SANDF joins police in year-long fight against gangs and illegal mining

A year-long military deployment just kicked off to rip apart organized-crime networks strangling South Africa's most violent communities.

Operation Prosper's latest extension
  • SANDF troops deployed on 1 March 2026 for twelve months.
  • Gauteng's illegal-mining syndicates are a primary target.
  • Western Cape gang violence is the other major focus.
  • Pre-deployment training is currently underway for soldiers.
What the operation targets specifically
  • Zama-zama networks smuggling gold get top priority.
  • Gang turf wars terrorizing Cape Town neighborhoods are next.
  • Firearms, explosives, and narcotics recovery drives the mission.
  • Key offenders in designated hotspots face arrest sweeps.
Broader strategy beyond boots on the ground
  • Intelligence consolidation at a national level anchors the plan.
  • Multidisciplinary teams will hunt syndicate leaders and financiers.
  • Proactive disruption replaces the old reactive-policing approach.
Lessons from previous military deployments
  • Operation Fiela in 2015 produced mixed long-term results.

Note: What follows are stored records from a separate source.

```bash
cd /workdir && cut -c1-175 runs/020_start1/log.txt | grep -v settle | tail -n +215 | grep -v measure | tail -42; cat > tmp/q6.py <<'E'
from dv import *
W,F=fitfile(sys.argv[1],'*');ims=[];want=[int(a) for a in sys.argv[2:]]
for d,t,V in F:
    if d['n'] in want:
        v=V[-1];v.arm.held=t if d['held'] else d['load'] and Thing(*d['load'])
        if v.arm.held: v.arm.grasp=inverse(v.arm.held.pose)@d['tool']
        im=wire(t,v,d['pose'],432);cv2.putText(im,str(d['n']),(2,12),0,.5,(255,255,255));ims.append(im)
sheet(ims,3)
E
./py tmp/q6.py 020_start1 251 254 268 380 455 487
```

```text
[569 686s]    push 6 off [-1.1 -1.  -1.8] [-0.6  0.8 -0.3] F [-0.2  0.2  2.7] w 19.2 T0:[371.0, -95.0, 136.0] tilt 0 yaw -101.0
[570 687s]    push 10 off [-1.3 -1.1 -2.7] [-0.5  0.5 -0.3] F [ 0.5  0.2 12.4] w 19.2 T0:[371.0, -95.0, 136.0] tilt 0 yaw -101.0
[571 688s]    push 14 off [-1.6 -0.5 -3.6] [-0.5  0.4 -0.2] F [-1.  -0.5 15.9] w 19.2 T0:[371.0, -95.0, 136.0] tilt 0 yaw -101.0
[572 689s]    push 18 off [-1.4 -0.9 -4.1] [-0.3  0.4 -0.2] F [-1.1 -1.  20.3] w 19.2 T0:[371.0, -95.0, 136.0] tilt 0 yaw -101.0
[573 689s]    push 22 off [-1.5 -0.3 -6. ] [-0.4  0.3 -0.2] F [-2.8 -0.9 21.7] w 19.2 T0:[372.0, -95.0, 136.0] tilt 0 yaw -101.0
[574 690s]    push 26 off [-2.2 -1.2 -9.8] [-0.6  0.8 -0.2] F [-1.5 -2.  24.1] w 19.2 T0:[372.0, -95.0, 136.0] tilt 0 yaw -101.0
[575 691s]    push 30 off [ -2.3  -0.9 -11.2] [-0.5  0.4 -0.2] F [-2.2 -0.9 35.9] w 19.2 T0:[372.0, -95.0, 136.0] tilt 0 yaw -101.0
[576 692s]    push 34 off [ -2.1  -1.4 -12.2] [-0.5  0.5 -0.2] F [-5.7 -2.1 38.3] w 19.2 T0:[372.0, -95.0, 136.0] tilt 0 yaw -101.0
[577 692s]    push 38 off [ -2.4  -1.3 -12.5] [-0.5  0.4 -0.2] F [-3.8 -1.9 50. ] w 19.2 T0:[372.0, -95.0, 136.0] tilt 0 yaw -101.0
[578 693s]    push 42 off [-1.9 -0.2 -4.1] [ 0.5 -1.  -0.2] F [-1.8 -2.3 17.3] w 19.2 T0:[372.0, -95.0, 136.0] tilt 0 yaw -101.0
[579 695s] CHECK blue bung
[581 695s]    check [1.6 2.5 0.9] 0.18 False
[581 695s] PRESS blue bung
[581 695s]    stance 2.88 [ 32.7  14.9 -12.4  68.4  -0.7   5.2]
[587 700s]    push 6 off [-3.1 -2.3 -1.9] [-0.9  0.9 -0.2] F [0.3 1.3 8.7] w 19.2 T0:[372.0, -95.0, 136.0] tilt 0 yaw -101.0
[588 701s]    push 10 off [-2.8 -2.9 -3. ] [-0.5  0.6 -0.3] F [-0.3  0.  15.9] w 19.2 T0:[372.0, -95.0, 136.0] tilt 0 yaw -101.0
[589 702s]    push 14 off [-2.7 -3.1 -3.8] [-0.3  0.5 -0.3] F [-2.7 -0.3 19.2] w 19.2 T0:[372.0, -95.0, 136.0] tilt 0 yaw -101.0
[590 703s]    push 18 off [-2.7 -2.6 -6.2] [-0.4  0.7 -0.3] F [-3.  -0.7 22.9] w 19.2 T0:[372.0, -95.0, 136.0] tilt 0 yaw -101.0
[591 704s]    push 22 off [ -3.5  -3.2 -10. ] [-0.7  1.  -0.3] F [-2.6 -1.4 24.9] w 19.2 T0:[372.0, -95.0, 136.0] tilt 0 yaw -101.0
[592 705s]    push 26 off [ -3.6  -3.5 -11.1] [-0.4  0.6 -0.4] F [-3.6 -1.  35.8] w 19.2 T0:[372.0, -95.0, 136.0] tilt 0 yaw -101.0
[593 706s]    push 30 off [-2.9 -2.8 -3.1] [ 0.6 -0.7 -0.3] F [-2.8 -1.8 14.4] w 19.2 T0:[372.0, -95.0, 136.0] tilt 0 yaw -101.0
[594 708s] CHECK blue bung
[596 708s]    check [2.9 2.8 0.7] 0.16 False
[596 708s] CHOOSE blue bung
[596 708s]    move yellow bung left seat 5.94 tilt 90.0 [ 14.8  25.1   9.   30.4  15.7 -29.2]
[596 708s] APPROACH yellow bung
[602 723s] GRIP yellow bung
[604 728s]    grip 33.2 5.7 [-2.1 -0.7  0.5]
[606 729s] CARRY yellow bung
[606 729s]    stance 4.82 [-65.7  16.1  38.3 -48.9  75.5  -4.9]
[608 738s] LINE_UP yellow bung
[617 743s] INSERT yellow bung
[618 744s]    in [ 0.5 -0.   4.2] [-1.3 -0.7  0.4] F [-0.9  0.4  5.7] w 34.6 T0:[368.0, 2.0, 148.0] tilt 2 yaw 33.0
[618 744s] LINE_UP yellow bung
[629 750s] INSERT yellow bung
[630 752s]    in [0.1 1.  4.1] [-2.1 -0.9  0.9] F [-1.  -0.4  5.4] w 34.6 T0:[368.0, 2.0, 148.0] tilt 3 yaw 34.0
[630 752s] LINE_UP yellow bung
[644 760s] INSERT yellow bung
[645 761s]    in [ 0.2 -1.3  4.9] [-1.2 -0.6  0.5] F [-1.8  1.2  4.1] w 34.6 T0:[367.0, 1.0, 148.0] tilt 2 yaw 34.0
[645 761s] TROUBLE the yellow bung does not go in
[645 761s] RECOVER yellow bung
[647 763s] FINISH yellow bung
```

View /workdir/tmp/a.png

  • Experts say soldiers stabilize but cannot replace sustained policing.
  • Human-rights concerns got flagged by parliamentary committees.
  • Violent crime dipped 3.1% to 6.7% since April 2024.
Economic toll and enforcement progress
  • Illegal mining drains billions in lost national revenue.
  • The Hawks logged over 800 arrests last quarter alone.
  • Organized crime charges made up more than half of those busts.
  • Cape Town businesses still pay protection money to survive.